Orientation of three points

The theme of numerical programs aims at proving programs that contain computations on floating-point numbers, such as single or double precision numbers as defined by the IEEE-754 standard.

Floating-point arithmetic is primarily used as an efficient way of approximating arithmetic on real numbers. Due to its limited precision, floating-point computations may introduce inaccuracies in the numerical results. The picture on the right is an example of that. It shows the orientation of three points represented by the orange arrow. The extremal vertexes are fixed on the diagonal, while the middle point can move freely. The color (blue/green/red) at the position of the middle point shows the orientation. For instance, when this point is above the diagonal, the three points are oriented counter-clockwise, hence the color blue.

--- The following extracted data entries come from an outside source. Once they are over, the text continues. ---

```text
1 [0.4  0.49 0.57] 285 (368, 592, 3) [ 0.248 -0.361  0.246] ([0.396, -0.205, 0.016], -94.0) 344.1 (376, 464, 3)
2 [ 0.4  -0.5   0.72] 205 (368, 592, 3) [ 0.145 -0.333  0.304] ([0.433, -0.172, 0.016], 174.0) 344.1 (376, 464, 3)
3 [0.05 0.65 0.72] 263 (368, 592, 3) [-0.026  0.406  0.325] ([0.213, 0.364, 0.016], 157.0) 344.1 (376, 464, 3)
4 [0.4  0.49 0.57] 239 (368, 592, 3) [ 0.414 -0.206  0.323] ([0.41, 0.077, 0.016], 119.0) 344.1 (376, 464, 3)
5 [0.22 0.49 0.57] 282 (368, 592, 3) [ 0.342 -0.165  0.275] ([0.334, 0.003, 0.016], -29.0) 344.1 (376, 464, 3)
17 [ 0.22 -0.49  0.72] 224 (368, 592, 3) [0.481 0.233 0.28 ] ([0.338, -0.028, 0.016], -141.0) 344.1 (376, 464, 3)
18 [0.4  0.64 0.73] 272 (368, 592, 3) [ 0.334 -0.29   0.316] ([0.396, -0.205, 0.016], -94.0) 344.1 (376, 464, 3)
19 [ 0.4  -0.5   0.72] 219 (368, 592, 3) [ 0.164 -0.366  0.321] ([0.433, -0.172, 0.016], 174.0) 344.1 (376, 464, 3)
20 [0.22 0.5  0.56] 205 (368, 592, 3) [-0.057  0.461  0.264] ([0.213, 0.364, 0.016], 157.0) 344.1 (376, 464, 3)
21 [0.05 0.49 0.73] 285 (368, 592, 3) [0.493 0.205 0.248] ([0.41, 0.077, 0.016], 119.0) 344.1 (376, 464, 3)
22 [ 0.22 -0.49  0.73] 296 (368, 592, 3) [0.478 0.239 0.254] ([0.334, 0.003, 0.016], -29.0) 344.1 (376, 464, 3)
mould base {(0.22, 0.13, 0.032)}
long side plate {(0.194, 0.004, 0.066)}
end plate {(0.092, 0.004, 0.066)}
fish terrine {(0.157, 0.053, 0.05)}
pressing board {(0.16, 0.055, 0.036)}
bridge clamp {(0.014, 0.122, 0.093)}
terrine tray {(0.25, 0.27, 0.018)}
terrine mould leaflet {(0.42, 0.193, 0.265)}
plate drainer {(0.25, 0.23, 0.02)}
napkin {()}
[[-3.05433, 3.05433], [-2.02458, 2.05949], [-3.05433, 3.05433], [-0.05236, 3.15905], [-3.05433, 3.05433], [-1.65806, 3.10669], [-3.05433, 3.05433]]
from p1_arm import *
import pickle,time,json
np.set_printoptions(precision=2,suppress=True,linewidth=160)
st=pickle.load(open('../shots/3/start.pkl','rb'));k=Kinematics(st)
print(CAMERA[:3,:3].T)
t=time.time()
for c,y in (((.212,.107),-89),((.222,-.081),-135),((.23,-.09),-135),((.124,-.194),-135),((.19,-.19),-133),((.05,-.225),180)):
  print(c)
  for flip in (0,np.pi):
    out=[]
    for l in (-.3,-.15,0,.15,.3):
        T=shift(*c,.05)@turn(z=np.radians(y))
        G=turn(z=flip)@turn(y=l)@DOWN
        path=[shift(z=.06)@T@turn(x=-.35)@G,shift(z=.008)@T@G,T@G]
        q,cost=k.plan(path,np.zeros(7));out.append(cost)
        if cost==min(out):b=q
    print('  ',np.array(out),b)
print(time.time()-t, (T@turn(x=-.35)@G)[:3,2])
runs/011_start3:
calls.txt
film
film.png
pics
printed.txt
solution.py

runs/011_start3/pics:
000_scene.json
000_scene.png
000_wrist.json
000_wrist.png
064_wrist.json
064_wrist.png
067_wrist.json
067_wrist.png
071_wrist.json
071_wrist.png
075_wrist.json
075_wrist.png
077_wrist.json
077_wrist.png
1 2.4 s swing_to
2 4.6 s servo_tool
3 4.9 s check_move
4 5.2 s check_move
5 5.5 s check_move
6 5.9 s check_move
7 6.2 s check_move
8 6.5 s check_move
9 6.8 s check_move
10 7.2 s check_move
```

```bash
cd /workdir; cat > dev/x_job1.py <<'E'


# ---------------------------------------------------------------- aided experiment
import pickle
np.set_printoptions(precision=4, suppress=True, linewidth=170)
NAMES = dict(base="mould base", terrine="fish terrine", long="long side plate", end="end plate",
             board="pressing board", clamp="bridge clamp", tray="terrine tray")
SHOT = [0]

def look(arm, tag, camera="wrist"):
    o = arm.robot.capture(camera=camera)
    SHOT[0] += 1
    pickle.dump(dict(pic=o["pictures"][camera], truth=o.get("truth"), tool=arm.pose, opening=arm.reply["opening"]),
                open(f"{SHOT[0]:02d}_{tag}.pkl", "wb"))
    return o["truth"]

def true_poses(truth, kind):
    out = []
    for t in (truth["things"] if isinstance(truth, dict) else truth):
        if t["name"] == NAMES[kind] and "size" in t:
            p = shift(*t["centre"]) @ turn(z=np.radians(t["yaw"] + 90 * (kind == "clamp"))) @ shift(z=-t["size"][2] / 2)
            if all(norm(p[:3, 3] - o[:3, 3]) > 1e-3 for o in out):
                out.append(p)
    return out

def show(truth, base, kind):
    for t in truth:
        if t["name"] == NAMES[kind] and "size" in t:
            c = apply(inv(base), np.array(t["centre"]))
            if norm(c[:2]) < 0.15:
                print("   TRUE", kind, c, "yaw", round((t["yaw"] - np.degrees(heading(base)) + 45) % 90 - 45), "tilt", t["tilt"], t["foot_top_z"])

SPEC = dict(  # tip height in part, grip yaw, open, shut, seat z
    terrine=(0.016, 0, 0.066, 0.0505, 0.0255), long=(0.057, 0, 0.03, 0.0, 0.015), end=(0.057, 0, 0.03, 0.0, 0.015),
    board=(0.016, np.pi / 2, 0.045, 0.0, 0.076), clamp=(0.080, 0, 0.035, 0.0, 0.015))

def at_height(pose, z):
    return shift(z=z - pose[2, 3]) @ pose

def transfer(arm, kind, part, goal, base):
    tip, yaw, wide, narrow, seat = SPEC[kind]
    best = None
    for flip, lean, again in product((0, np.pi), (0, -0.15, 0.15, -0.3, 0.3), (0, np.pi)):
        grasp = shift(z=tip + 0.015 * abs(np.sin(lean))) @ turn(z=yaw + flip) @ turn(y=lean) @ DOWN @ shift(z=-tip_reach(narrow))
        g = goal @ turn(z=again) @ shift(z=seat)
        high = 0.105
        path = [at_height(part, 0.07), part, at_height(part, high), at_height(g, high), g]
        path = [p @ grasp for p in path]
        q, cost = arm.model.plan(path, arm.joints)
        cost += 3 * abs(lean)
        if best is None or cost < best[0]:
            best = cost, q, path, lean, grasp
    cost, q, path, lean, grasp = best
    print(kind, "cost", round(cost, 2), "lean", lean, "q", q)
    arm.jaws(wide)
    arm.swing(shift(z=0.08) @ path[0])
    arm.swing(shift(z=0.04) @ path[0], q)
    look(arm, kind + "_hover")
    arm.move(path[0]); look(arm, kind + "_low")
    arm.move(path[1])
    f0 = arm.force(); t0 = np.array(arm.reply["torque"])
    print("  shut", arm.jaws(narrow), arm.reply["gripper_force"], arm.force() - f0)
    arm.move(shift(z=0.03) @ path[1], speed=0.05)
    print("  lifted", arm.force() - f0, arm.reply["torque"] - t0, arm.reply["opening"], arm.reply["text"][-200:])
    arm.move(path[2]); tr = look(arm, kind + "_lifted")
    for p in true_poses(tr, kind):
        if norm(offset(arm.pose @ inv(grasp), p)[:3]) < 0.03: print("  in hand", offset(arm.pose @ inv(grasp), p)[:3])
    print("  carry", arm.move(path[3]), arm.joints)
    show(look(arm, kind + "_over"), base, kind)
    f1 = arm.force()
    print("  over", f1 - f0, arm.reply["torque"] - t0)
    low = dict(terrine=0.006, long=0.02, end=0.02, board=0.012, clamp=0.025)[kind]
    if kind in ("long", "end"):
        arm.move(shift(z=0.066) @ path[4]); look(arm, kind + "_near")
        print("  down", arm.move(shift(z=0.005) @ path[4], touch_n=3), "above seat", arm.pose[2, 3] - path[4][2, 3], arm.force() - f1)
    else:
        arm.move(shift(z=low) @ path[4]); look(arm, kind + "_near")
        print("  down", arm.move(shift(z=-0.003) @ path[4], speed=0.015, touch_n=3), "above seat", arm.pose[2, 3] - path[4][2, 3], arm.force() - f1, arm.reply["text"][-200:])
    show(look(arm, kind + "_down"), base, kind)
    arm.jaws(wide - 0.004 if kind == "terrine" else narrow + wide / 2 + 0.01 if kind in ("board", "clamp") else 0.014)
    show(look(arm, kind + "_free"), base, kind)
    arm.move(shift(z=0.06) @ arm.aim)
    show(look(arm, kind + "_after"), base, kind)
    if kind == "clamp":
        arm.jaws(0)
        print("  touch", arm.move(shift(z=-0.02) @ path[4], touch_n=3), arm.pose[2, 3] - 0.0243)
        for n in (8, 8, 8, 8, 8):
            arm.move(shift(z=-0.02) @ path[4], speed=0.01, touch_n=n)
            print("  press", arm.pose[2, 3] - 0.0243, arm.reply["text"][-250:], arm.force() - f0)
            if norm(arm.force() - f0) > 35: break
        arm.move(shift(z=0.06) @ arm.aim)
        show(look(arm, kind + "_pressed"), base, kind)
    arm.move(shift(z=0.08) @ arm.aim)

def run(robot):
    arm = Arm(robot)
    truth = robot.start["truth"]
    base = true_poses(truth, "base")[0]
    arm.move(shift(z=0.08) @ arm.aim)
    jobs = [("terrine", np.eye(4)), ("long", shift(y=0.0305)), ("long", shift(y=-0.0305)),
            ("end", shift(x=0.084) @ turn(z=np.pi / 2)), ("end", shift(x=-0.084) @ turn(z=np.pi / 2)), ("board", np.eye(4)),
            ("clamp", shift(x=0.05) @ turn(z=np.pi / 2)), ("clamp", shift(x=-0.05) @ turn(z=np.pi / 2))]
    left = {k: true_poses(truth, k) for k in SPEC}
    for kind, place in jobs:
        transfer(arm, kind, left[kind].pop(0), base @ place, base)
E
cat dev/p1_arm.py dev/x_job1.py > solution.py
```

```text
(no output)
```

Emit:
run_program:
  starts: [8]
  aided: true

The orientation of the three points can be obtained by computing the determinant of a 2×2-matrix and looking at the sign of the result (5 subtractions, 2 multiplications). Zero means the three points are aligned; if positive, they are oriented one way; if negative, they are oriented the other way. While the computed sign seems correct overall, the lower part of the picture shows that the inaccuracies introduced by floating-point computations will produce an incorrect orientation for some positions of the middle point, in particular when the three points are almost aligned.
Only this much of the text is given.